The spirit stepped back, allowing her real self to be seen.

Standing there in place of the horrible void of evil was a tired old woman with a withered face, pure white sunken eyes and long grey-black hair. She was so bony it was as though skin had been painted on her bones.

“Your mother’s the Krusnik. Yes we have met,” said the old woman, remembering the beating she took from the Krusnik over tormenting some Human male.

“Who are you?” demanded the old woman, looking at Natalia.

“Natalia Cherkasskaya,” replied Natalia, her voice trembling.

“I would offer a name, but it’s been so long, I can’t remember what they called me,” said the old woman in a voice so dead it sent shivers up Natalia’s and Catalyst’s back.

“You still have not answered my other questions. What are you doing in my master’s home?” demanded the old woman, showing signs of her spirit.

Not wanting to jeopardize their safety, Natalia chose not to contradict the old woman.

“We’re on our way to Ghost Mountain to find the Clique. We needed a shelter for the night and when we found this place and nobody was here, we thought it would be okay,” replied Natalia.

“That’s right, we just needed a place to rest for the night,” said Catalyst, hoping his words would carry more weight with the old woman.

“The Clique, I see.

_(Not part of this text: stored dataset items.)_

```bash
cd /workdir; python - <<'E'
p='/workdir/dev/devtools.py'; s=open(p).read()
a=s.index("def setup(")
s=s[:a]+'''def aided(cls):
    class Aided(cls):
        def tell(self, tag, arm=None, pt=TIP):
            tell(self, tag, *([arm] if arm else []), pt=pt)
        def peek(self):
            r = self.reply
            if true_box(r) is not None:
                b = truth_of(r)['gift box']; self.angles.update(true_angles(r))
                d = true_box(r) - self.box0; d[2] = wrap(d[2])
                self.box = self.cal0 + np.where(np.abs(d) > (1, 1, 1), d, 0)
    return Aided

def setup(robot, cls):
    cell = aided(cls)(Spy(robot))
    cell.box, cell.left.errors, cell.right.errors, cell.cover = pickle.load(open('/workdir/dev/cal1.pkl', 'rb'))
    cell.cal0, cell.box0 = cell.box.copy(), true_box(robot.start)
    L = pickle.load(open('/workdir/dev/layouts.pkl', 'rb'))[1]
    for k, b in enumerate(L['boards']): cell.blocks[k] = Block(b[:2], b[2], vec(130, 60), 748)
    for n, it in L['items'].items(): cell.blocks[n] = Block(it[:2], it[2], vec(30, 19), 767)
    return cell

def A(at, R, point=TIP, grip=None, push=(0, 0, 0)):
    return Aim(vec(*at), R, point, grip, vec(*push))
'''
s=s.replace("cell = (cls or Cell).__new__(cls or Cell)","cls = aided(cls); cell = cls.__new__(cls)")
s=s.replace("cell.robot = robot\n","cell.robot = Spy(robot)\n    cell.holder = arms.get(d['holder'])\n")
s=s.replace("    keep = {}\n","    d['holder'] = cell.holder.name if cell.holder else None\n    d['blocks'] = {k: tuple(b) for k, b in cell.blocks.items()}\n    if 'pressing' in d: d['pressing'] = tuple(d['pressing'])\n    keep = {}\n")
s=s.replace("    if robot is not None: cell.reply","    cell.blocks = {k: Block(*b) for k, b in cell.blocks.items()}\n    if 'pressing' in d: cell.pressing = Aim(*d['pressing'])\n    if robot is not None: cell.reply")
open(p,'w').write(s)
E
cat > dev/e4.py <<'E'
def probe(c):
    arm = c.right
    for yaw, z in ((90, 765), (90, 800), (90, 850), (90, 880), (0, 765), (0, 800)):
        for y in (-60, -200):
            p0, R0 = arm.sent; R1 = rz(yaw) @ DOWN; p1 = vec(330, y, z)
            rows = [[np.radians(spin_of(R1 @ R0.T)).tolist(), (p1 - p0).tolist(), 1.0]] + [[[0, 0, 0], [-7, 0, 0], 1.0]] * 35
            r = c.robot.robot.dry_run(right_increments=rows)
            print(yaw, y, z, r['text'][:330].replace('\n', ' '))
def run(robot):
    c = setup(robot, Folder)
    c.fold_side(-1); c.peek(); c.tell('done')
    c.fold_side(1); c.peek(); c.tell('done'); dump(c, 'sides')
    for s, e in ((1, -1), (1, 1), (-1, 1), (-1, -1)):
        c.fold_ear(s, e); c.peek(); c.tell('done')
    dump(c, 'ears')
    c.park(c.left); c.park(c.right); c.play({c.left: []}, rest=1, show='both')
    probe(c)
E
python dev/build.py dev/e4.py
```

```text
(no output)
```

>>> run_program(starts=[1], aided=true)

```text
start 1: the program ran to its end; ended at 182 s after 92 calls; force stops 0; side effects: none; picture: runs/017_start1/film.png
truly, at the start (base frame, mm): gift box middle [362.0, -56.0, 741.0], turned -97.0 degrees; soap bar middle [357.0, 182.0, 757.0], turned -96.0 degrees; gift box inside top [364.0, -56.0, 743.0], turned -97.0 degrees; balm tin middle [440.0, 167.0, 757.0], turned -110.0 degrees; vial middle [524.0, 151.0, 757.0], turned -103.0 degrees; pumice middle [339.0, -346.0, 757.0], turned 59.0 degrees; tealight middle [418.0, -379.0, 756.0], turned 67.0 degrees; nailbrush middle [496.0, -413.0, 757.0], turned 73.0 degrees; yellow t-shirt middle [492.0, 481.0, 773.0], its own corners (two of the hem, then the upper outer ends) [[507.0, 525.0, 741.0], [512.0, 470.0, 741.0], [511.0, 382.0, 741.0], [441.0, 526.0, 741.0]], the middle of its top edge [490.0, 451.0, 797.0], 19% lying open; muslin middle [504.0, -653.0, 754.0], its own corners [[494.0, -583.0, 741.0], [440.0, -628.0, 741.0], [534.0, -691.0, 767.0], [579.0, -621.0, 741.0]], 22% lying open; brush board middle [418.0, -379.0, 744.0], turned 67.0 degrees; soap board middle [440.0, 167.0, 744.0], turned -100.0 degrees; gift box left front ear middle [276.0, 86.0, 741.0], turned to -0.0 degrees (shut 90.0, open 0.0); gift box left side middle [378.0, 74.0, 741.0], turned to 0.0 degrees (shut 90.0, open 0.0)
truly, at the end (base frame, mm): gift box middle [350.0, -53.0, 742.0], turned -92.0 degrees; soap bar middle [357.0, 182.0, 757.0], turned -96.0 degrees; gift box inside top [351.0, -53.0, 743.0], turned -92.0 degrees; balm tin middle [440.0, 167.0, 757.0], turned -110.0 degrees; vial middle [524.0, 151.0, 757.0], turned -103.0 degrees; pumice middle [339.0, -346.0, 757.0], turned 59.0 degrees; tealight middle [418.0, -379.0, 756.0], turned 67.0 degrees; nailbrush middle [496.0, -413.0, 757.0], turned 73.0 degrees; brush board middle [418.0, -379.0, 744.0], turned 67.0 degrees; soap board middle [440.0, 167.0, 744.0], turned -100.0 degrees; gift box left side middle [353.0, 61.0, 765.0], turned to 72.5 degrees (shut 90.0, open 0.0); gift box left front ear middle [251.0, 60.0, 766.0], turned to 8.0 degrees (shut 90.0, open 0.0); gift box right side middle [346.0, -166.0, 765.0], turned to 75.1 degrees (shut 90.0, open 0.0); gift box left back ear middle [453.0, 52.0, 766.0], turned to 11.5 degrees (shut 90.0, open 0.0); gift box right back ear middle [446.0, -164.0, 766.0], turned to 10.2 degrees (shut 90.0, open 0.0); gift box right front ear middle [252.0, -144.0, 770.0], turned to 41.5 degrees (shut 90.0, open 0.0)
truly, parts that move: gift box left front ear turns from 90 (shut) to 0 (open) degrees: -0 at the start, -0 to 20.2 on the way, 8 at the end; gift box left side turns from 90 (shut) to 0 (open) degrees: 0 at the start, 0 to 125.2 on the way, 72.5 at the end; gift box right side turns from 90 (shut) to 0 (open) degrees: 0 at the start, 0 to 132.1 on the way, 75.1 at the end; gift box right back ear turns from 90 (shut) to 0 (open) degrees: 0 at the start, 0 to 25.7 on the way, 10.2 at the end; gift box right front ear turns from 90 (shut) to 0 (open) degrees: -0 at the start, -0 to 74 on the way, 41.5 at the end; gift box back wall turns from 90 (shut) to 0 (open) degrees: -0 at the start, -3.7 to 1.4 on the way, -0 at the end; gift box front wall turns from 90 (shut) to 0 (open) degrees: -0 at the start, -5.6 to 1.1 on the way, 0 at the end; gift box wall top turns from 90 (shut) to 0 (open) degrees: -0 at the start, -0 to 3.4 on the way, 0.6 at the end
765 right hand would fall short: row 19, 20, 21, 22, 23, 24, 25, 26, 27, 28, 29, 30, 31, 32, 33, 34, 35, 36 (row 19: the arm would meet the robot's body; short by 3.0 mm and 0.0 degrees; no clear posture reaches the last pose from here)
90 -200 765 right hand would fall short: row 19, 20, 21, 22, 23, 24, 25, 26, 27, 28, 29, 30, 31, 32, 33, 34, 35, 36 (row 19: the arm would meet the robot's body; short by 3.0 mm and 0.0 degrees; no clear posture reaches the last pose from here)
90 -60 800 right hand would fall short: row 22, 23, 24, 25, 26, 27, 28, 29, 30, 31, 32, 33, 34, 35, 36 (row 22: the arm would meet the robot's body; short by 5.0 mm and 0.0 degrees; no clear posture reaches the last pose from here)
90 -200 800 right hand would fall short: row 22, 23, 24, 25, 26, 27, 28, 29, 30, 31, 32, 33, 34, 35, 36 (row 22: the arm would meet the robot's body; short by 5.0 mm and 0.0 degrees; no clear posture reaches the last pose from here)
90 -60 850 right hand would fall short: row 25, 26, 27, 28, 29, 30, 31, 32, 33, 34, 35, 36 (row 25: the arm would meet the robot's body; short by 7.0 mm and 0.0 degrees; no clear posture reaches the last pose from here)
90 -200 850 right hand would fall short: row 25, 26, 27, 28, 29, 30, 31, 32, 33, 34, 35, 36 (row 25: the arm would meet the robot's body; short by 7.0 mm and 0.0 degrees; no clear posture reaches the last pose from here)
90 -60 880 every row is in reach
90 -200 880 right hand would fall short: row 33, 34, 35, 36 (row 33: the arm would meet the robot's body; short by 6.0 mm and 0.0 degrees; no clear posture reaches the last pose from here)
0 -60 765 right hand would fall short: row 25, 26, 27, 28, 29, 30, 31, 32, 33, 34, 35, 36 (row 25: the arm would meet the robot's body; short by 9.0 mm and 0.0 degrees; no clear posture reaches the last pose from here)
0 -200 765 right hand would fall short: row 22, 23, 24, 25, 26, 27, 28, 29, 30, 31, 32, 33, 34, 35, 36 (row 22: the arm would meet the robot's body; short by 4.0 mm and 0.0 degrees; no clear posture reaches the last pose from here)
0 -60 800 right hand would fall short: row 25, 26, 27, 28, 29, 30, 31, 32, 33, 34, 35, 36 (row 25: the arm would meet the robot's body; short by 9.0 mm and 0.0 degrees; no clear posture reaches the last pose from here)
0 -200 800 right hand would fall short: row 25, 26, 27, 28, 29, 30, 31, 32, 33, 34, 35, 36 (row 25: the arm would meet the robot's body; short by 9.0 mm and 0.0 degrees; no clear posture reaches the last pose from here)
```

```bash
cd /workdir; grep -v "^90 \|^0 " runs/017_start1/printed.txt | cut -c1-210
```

You’ll have a hard time finding them,” said the old woman as her eyes misted over and turned to a dark green. Seeing this transformation, Natalia knew exactly what this being was and what she was capable of doing.

“Do you know where they are? Can you tell us?” asked Natalia hopefully.

“Yes and no. They come, they go, they travel far and they travel fast. It’s impossible to know exactly where or when they will be,” replied the old woman, trying to make sense of the people, places and things she was seeing.

“Can you tell us anything about where they might be?” asked Catalyst.

With her eyes still staring off into nothing, they misted back to pure white as she returned to her evil self.

“No, I will tell you nothing!” snapped the old woman.

“But you’re a spirit – surely you saw something that would help us?” said Catalyst, almost begging.

“I have seen a great many things, but each of us has our own journey to make in this life and the unknown path is as important as the known path. Right now yours is the unknown path.” Leaving just as fast as it came, the spirit disappeared out of the door.

“That, Natalia, was a hag.”

“I know, we have them on Earth, only ours show up when you deny their existence and scare that right out of you. They don’t hang around guarding someone’s abandoned home or answering questions, and all of that stuff sounded like a lot of needless babble,” interrupted Natalia.

“Well our spirits do. They can also see into the future and they’re supposed to help those in need. I don’t know why she wouldn’t tell us where to look for the Clique, but she must have a reason for it,” said Catalyst.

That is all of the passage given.